Etienne Danchin, a former director of the EDB lab in Toulouse, co-founded and still co-leads the LabEx TULIP (2011-2019) unifying 4 laboratories on infra-individual processes (molecular biology, physiology, development, plant-microbe interactions) with 3 labs on supra-individual processes (behavioural ecology, population biology, community and ecosystem, evolution). He published 130 scientific papers, as well as textbooks in behavioural ecology in Portuguese, French and English.

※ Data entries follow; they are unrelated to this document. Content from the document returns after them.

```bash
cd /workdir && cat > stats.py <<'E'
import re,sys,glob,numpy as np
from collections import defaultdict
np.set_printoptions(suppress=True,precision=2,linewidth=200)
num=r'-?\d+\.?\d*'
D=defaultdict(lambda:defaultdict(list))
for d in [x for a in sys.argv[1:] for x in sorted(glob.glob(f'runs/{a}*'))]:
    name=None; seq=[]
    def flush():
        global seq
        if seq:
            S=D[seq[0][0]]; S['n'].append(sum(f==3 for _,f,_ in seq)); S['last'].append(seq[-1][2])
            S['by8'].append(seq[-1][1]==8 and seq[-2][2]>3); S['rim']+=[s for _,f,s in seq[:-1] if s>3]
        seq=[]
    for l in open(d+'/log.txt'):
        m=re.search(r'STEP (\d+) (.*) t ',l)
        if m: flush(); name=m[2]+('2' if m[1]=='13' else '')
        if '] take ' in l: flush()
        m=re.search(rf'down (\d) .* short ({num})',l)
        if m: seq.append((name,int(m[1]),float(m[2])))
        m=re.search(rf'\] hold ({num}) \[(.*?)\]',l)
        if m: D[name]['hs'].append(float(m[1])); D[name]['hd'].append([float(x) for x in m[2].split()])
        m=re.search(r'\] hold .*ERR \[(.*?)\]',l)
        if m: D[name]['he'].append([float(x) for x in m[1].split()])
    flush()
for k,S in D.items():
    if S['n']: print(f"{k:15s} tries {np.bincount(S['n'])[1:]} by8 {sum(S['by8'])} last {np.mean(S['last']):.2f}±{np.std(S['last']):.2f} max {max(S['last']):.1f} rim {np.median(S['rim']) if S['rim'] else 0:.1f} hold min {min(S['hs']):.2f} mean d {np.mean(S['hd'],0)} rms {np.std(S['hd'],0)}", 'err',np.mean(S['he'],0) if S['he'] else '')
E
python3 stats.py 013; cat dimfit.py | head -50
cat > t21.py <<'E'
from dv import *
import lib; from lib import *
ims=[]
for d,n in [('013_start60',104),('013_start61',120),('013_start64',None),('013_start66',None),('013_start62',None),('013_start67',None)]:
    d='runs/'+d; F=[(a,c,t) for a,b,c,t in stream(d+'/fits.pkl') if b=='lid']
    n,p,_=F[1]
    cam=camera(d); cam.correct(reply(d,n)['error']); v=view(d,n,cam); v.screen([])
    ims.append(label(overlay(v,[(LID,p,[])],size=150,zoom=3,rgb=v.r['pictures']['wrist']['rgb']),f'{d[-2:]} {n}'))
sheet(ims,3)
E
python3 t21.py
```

He advocates the necessity to integrate non-genetic inheritance into a synthetic theory of evolution, which he dubbed "Inclusive Evolutionary Synthesis". He more specifically focuses on the role of epigenetic inheritance in evolution and provided experimental evidence for mechanisms of cultural inheritance in Drosophila melanogaster. His ultimate scientific goal is to help promoting the Inclusive Evolutionary Synthesis generalising the mainstream Modern Synthesis of Evolution. More information.

Abstract:

Rethinking heredity to promote the Inclusive Evolutionary Synthesis. Implications for medical and human sciences
Heredity can be defined as patterns of parent-offspring resemblance. It is a major factor of evolution by natural selection or drift. Today there is a strong tendency to reduce heredity to the sole transmission of the DNA sequence. However, in the last 40 years, and particularly so since the turn of the millennium, evidence has been accruing that parent-offspring resemblance also rests on other types of information that are not encoded in the DNA sequence ie that are not encoded into genes. In effect, DNA sequence information is discovered as being far from being able to explain the whole complexity of life. Ironically this challenging of the mainstream vision resulted from the very success of that approach as it is the fantastic development of DNA sequencing technologies that revealed the limits of a sequence-only vision of life. After a few definitions, I will present two diagrams to help better understanding inheritance. I will then develop 2 general examples of non-genetic inheritance (and allude to a third one that will be developed in a talk by Sabine Nöebel) to illustrate the subtlety of the underlying mechanisms, as well as the fact that it is pervasive. I will then shortly present some of the consequences of the inclusive vision of inheritance in human sciences, mainly in medical and social sciences. I will finish by sketching a way of unifying these elements into what I call an 'Inclusive Evolutionary Synthesis' (IES) that would generalise the modern synthesis of evolution, with the ambition of encompassing all dimensions of heredity, be they genetic or non-genetic. IES thus does not contradict the modern Synthesis of evolution but rather generalizes it with the ambition to better capture all the complexity of life.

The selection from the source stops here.